Figure 4. In this figure the author introduces his own method for computing replacement rates for public employee pensions by returning to the ploy of juicing pension benefits with inflated estimates of Social Security income to make the case that public employee pensions are excessive. By this method the author estimates that “total retirement income” replacement rates are 105% of final salary for full-career Oregon PERS retirees. Compare this with the statement in PERS By the Numbers which says that pension benefits for PERS members retiring in 2012 with 30 or more years of service equaled 70% of final salary. The 2012 Oregon PERS CAFR reports roughly the same replacement ratio for employees retiring with 26 or more years of service.
Even though I consider it illegitimate to conflate pension income with Social Security income, I replicated the author’s method using more realistic estimates of pension and Social Security benefits of full-career PERS retirees and came up with an average replacement rate of 97 percent of final salary for pension and Social Security combined. It is important to remember that this replacement rate applies only to a small minority of PERS retirees with the longest years of service. The comparable replacement rate for the more typical PERS retiree with 21-25 years of service is only 46 percent of final salary for pension alone and roughly 70 percent for pension plus Social Security (although the latter figure could easily be exaggerated because of the somewhat generous assumptions I made about these employees’ pre-PERS or non-PERS income for purposes of estimating Social Security benefits).

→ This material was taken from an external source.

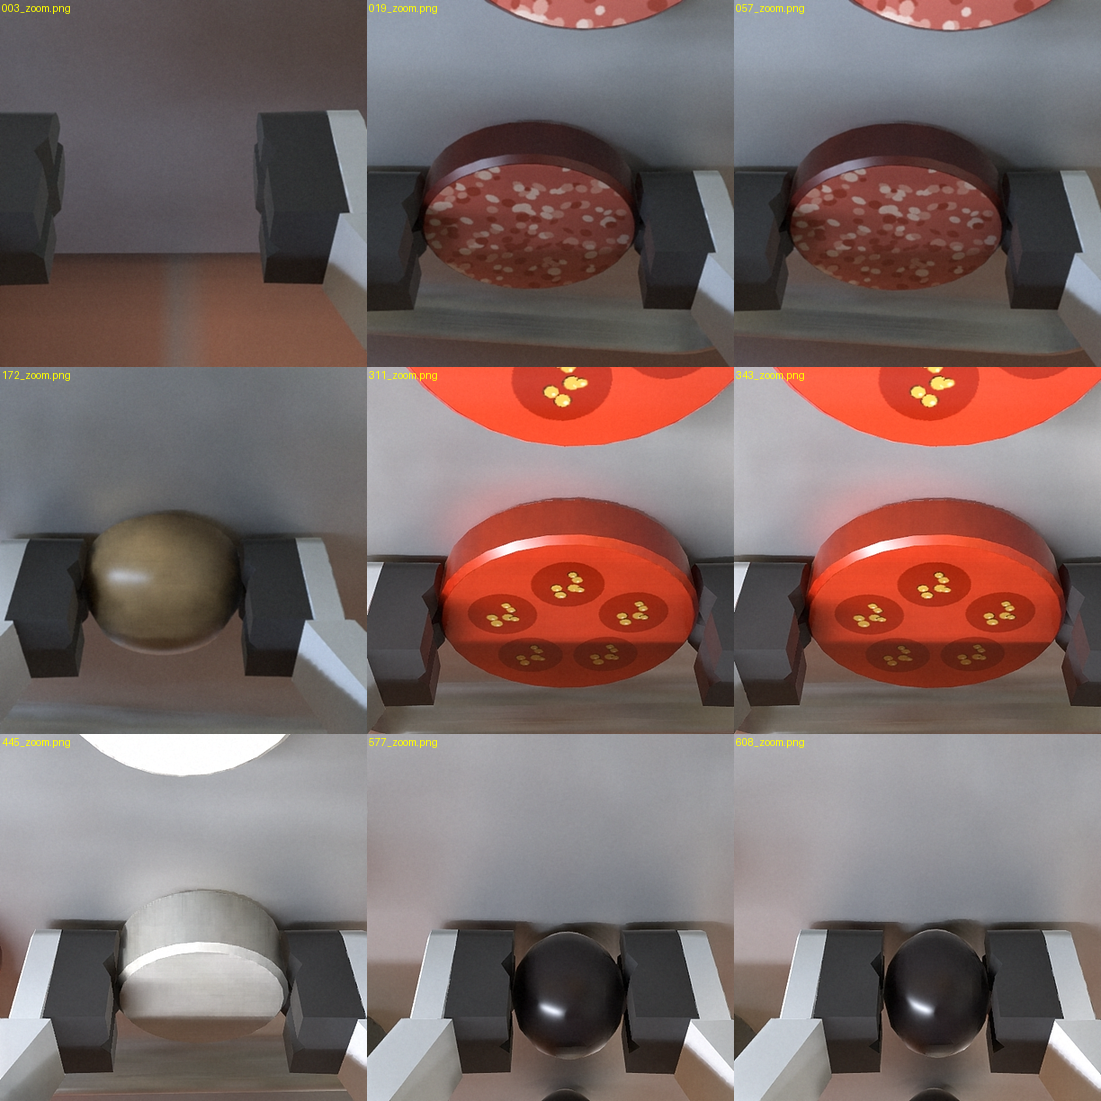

Concluding Remarks. There are two more sweeping problems with the AEI study. The first is that it ignores the very different mix of occupations among state and private sector workers and their required skills and qualifications. For example, 52 percent of state or local government employees have a college degree compared with 35 percent in the private sector. Second, and more egregious, is the complete failure to examine, or even consider, the issue of total compensation (salary plus benefits) as the appropriate standard by which to assess economic returns to careers in public service and the relative benefits accruing to public versus private sector workers. As many studies have shown, public employees tend to accept lower salaries in exchange for some degree of job security and the promise of an adequate pension. This is a topic about which right-wing think tanks have also generated a deluge of disinformation. But, according to what is arguably the most reliable and methodologically rigorous study of this question from the nonpartisan Center for Retirement Research at Boston College, state and local public employees experience a wage or salary penalty of 9.5 percent versus comparable private sector employees; whereas, they make up roughly 5.5 percent in terms of more generous pensions, health insurance, and other benefits. This results in a net deficit of 4.0 percent in total compensation for state and local government employees. To focus on the magnitude of public employee pensions in isolation of the wage and salary penalty experienced by public employees (and hence their greater difficulty of accumulating private savings for retirement) is an extraordinary omission of the sort that only an ideologically blinded spokesperson of a politically motivated organization would ever consider reasonable.